Teresa Thompson, a recovered drug addict who is a resident of Community Access’ 67-unit building on Warren Street in Brooklyn, says she’s ready to begin planning a new and productive life.
A success story
Ms. Thompson was sleeping on chairs in a homeless shelter in Manhattan before she was diagnosed with breast cancer two and a half years ago. Following a mastectomy, she was fast-tracked into a studio apartment at the Warren Street location, which was completed in 2000.
Now that she’s in remission, Ms. Thompson is building up her savings, adding the cash she earns through occasional work as a seamstress to her disability income. She plans to move back to her hometown of New Bedford, Mass., and start a small business teaching sewing classes.
Such success stories rarely emerge from the city’s emergency shelters. Last year, the city government spent about $180 million on the temporary shelters.
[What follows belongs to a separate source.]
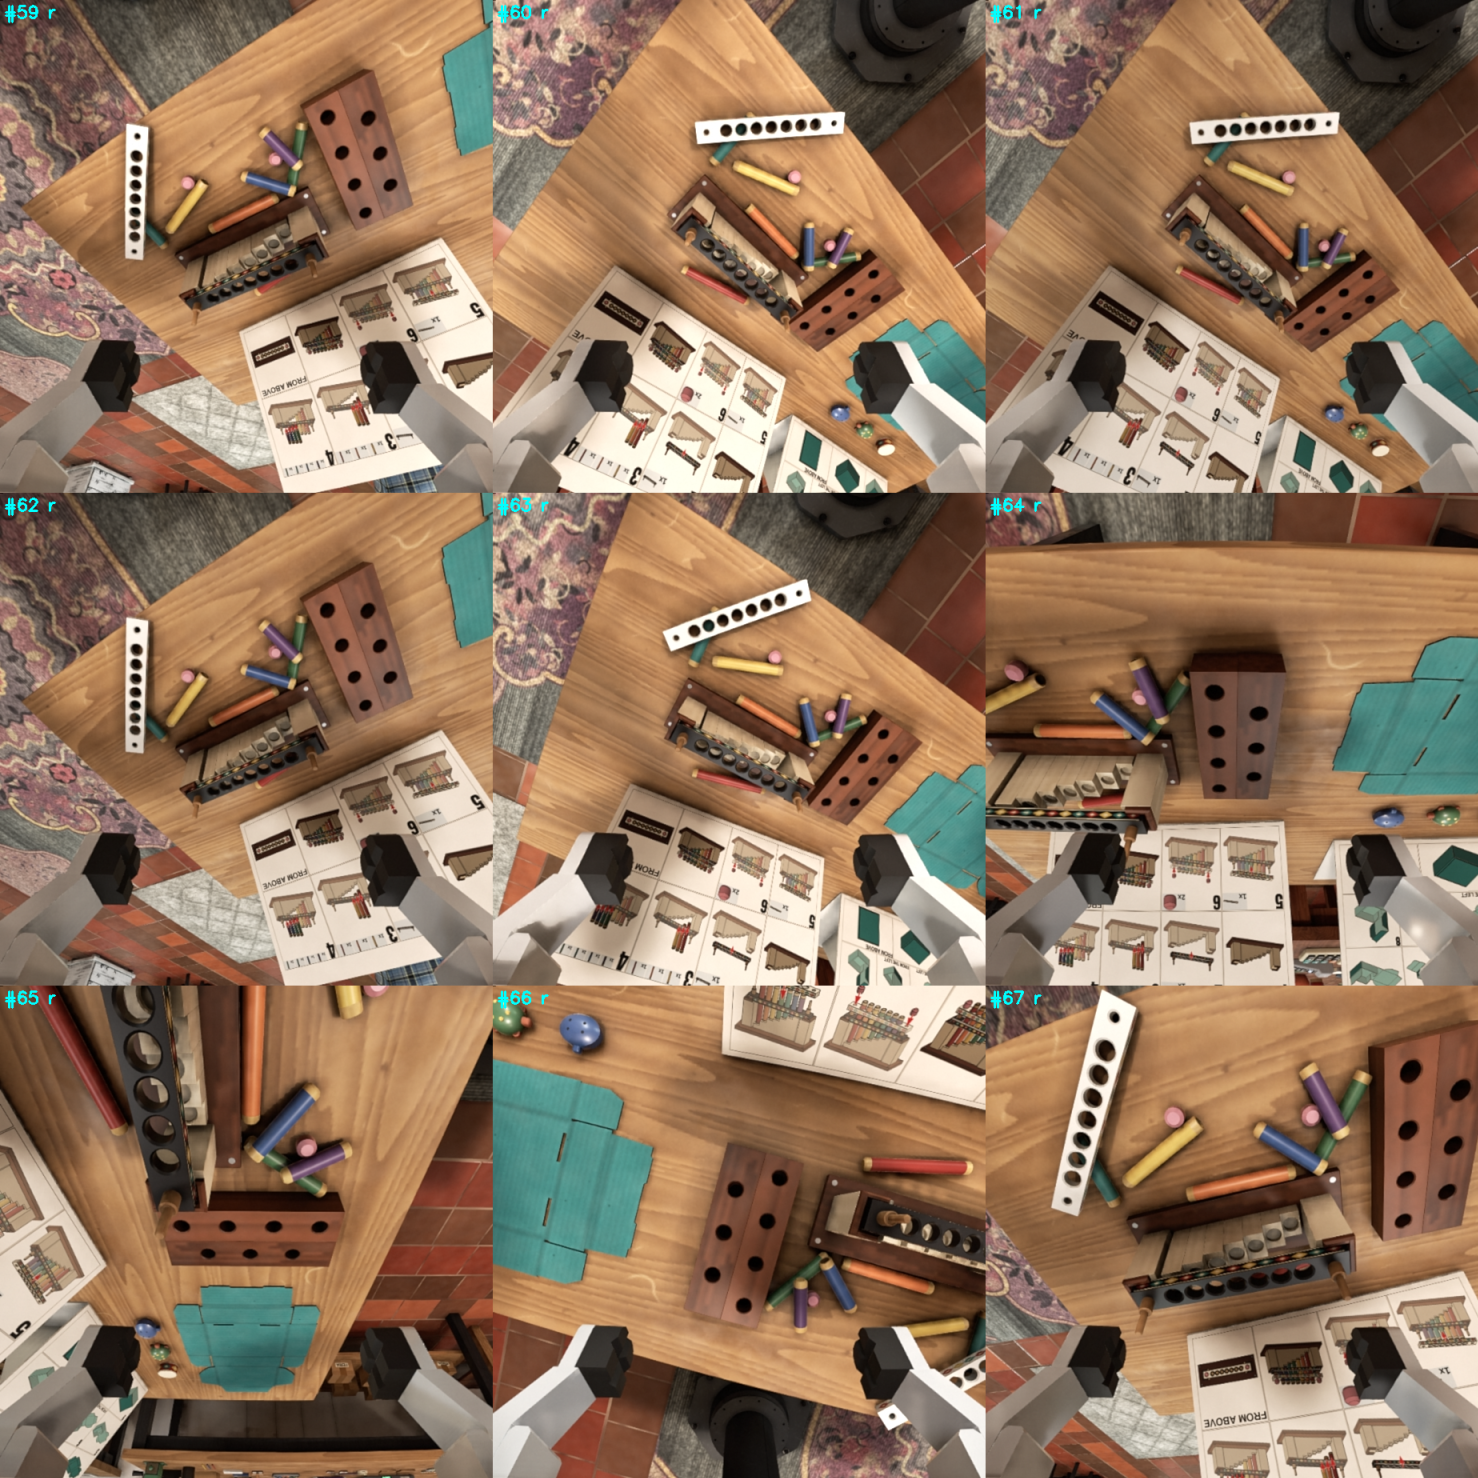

But the shelter system has created a population of long-term residents among the chronically homeless, and it has done little to prevent growing numbers of people from living on the streets.
Of course, the system is also coping with an alarming increase in the number of homeless families, brought about by the recession. As of July, there were 9,268 families staying in shelters each night on average, up from 8,168 in July 2002. All told, more than 38,000 people lived in emergency shelters this summer, up from 31,000 in 2002.
In response, the city is trying to make better use of limited resources by taking a more targeted approach to the problem. Last December, Mayor Michael Bloomberg announced an increase of about $43 million to the $30 million budget for supportive housing for youths and families.
Furthermore, a new rule requires developers of supportive housing to make half of all new vacancies available to the chronically homeless, who use up about half of the city’s temporary housing resources.
“Taking this more focused approach is a very smart move on the part of the administration,” says Maureen Friar, executive director of the Supportive Housing Network of New York.